MMO KAYNAK TEKNOLOJİSİ XI. ULUSAL KONGRE VE SERGİSİ BAŞLADI

15.11.2019

TMMOB Makina Mühendisleri Odası tarafından 15-16 Kasım 2019 tarihlerinde planlanan 11. Kaynak Teknolojisi Ulusal Kongre ve Sergisi Ankara Sanayi Odası Sürekli Eğitim Merkezi (ASO-SEM)’nde başladı. 

İki gün sürecek olan kongrenin açış konuşmaları MMO Ankara Şube Yönetim Kurulu Başkanı Sadettin Özkalender, MMO Yönetim Kurulu Başkanı Yunus Yener, TMMOB Yönetim Kurulu Başkanı Emin Koramaz, Ankara Sanayi Odası 1. Organize Sanayi Bölgesi Yönetim Kurulu Üyesi Serdar Tütek ve Ankara Sanayi Odası Yönetim Kurulu Başkanı Nurettin Özdebir tarafından yapıldı.

TMMOB Yönetim Kurulu Başkanı Emin Koramaz şöyle konuştu:

“Makina Mühendisleri Odamız tarafından bu yıl on birincisi düzenlenen Kaynak Teknolojileri Ulusal Kongre ve Sergisi’ne hepiniz hoş geldiniz.
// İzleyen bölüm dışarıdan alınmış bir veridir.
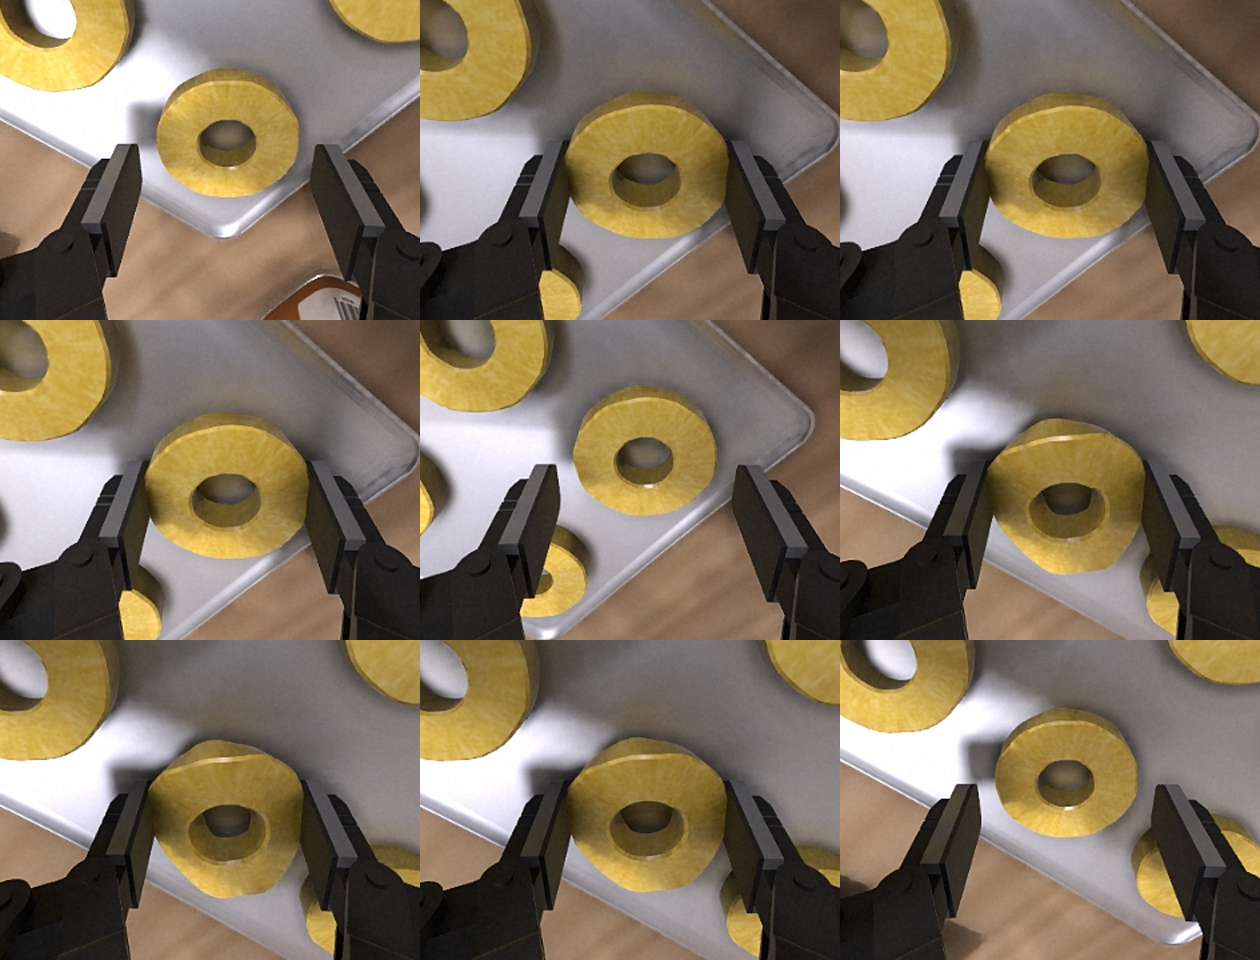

TMMOB Yönetim Kurulu adına sizleri saygı ve sevgiyle selamlıyorum. 
Kongrenin düzenlenmesinde emekleri bulunan Danışma, Düzenleme, Yürütme Kurullarımıza, Makina Mühendisleri Odamızın Ankara Şube ve Oda merkez yöneticilerine, kongre sekreterleri ve Oda çalışanlarımız ile görüşlerini bizlerle paylaşacak uzmanlar ve bilim insanlarına teşekkür ediyorum. 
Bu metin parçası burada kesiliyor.